Definition: A sequence $(x_{n})$ in a topological space $X$ is said to converge to a point $x\in X$, if for every open neighbourhood $U\subseteq X$ of $x$ there is an $N\in\mathbb{N}$ such that for every $m\geq N$ one has that $x_{m}\in U$.

This is exactly the definition you gave in your question. However, if your topological space is not Hausdorff, then a sequence may converge to multiple points. For example let $X$ be the underlying set of $\mathbb{R}$ and equip it with the indiscrete topology. That is, the only open sets are $\mathbb{R}$ and $\emptyset$. Then given any sequence $(X_{n})$ in $X$ we have that $(x_{n})$ converges to every point of $X$.

If $X$ is assumed to be Hausdorff then a sequence can converge to at most one point.

Prop: Let $X$ be a Hausdorff space and $(x_{n})$ a sequence that converges to the points $x$ and $y$. Then $x=y$.

If $x\neq y$ then there are disjoint open sets $U,V\subseteq X$ that contain $x$ and $y$ respectively, say $x\in U$. Because $(x_{n})$ converges to $x$ we have that $U$ contains all but finitely many of the $x_{n}$. This implies that there are infinitely many of the $x_{n}$ that are not in $V$, an open neighbourhood of $y$. This contradicts $(x_{n})$ converging to $y$. Therefore $x$ and $y$ must be the same.

Interestingly enough, convergence of sequences is, in general, insufficient when talking about limits. By this I mean that if $X$ is a topological space and $x\in X$ is a limit point of a set $A\subseteq X$ then you can not say that there is a sequence $(x_{n})$ in $A$ that converges in $X$ to $x$. An easy example is the the set $X=\omega_{1}+1$, the set of all countable ordinials together with the first uncountable ordinal, equipped with the order topology. The element $\omega_{1}$ is a limit point of the set of countable orders in this topology, but there is no sequence of countable ordinals in $X$ that converges to $\omega_{1}$.

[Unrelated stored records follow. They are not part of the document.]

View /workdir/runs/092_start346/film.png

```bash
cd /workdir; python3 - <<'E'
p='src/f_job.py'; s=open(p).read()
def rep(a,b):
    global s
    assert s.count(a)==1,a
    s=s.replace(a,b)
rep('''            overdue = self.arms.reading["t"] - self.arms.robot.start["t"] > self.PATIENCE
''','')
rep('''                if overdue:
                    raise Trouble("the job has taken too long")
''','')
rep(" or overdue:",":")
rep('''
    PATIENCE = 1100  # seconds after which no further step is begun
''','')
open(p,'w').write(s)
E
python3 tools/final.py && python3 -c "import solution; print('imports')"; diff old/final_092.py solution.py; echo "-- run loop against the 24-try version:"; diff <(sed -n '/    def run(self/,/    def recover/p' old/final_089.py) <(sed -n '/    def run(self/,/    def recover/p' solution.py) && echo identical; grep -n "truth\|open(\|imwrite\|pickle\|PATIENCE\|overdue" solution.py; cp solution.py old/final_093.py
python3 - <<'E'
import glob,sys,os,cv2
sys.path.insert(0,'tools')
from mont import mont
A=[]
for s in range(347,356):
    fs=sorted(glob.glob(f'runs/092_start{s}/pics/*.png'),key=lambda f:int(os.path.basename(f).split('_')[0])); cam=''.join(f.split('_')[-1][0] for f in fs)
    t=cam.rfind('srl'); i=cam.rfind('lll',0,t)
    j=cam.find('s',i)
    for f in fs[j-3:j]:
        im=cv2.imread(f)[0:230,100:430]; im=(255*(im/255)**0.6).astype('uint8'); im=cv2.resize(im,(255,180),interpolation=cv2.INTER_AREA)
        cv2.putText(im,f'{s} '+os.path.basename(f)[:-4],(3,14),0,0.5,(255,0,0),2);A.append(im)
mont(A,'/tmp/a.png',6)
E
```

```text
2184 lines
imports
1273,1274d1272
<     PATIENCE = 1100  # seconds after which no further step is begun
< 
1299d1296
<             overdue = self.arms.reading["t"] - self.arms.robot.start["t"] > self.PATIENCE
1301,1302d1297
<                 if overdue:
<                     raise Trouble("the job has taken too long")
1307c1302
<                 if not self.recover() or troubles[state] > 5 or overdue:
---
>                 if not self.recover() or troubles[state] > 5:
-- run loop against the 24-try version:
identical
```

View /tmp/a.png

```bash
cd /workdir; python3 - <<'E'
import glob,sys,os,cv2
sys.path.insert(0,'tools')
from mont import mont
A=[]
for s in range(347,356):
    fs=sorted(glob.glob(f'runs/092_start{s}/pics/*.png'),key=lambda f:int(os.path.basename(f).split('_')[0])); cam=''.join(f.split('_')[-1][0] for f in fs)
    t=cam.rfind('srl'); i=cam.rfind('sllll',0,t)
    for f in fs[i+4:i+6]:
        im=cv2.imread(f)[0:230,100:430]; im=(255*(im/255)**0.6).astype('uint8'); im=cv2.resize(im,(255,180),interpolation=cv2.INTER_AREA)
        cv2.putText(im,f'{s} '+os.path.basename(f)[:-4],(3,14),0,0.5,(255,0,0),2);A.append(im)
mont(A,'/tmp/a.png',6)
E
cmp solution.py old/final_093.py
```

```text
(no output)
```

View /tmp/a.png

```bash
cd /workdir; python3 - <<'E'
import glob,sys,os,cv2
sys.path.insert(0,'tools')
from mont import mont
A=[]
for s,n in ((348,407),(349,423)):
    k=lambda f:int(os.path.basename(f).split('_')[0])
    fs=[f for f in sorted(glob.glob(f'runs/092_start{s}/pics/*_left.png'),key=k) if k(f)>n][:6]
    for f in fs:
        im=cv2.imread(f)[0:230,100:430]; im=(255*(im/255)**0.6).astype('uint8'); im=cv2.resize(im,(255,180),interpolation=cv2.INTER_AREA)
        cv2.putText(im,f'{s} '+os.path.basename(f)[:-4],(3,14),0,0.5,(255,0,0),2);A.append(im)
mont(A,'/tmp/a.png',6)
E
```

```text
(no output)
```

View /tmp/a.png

Even worse (better) there are spaces where limits of ordinal indexed sequences are not enough. I believe that the token example is the Tychonoff plank in which there is a an element that is in the closure of a set, but no ordinal indexed sequence in that set converges to that point.

The most general notion of convergence within a space is that of the convergence of nets. In a topological space $X$, a point $x\in X$ is a limit point of a set $A\subseteq X$ if and only if there is a net in $A$ that converges to $x$. Instead of adding more definitions to this already long post, I will refer you to wikipedia.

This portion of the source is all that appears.